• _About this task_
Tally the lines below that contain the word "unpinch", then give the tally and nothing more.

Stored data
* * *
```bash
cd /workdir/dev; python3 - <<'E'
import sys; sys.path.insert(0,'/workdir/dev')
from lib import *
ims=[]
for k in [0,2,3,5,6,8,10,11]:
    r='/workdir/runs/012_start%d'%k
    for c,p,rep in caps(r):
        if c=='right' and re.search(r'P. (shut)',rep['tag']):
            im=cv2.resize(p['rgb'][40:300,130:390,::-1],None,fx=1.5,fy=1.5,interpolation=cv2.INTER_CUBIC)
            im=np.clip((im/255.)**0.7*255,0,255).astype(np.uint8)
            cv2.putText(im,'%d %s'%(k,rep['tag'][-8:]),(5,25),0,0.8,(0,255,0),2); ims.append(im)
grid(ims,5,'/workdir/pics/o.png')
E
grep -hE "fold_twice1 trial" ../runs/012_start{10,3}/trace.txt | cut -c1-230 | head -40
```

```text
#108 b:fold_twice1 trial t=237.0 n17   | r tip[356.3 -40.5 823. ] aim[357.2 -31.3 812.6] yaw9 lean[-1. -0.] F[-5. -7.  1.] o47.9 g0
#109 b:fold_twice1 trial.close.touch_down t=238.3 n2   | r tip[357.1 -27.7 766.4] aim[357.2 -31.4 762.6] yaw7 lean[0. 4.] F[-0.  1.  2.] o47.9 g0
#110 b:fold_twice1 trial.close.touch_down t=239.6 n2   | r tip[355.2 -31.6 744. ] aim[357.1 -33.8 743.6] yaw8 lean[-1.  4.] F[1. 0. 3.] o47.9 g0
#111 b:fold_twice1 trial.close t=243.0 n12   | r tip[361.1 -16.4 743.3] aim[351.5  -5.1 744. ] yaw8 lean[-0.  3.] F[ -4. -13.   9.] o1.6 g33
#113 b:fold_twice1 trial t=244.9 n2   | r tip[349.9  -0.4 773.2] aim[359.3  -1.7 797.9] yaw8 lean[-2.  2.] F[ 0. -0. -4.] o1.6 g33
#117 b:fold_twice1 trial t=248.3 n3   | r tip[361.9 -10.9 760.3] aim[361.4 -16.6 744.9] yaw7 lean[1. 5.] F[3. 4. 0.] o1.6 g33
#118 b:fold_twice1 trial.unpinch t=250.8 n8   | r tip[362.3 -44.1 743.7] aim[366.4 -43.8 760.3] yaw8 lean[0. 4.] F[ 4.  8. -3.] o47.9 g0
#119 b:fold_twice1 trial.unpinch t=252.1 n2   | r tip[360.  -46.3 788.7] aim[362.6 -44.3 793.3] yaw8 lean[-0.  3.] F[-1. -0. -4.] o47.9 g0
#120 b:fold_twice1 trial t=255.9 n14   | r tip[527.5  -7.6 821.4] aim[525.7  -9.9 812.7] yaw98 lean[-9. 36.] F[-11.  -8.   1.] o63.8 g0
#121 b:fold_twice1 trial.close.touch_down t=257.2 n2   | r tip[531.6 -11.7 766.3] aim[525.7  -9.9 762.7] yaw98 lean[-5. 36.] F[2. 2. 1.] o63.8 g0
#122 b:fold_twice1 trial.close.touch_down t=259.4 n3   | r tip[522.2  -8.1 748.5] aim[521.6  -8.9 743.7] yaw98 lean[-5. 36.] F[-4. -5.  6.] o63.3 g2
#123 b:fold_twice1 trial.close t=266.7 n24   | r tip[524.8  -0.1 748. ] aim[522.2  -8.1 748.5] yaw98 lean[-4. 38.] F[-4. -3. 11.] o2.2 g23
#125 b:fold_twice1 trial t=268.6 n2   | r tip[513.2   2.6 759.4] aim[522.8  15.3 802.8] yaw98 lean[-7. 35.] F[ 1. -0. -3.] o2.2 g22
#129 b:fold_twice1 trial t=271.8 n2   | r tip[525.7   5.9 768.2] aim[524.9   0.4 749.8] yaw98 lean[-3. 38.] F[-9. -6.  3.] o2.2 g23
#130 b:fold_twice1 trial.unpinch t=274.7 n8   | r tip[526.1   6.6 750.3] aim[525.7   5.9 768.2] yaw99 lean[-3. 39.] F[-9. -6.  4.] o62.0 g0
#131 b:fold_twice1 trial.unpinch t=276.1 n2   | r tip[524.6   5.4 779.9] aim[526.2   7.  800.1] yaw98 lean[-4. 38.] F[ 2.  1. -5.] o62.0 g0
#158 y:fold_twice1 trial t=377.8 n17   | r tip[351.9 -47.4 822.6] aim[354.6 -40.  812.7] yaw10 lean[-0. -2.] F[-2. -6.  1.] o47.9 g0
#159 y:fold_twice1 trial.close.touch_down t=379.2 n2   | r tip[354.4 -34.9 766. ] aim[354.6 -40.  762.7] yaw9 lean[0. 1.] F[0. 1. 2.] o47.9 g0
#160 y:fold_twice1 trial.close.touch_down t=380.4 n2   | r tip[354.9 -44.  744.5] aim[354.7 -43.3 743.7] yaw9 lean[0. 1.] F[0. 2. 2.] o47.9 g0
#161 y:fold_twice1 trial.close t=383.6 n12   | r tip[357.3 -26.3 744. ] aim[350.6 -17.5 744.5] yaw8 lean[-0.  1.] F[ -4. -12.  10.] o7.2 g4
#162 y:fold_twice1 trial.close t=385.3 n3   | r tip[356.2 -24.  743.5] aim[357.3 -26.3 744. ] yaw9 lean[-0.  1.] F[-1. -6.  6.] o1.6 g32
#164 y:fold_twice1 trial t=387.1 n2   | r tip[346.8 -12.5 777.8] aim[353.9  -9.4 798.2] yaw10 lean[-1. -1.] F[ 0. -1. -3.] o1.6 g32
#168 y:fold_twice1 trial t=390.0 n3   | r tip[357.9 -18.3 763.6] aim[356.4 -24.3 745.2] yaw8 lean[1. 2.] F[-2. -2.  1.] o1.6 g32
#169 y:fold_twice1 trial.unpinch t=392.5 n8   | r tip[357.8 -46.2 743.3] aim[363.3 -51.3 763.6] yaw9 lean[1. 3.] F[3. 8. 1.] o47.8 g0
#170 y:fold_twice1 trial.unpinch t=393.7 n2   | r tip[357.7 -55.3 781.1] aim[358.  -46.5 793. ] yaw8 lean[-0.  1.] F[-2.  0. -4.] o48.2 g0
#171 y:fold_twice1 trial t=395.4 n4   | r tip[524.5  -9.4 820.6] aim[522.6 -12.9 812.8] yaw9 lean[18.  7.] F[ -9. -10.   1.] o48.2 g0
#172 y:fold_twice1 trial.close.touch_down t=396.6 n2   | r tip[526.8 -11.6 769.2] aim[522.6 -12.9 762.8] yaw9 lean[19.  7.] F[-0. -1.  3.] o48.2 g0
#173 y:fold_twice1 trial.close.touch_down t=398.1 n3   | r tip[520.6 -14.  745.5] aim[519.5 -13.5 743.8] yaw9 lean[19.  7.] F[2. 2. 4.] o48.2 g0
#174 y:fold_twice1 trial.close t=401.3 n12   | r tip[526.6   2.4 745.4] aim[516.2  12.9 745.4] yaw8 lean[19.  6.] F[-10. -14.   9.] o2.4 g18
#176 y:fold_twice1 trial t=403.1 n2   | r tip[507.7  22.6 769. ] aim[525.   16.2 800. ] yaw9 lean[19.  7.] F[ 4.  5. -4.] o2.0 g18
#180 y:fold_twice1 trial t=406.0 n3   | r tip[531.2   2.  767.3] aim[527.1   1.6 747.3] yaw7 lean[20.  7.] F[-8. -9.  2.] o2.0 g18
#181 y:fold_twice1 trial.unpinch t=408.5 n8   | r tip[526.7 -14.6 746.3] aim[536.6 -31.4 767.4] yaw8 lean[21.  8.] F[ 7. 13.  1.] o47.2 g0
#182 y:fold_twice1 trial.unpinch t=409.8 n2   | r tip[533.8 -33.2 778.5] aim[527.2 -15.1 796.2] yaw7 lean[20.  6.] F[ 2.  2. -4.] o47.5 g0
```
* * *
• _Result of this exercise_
8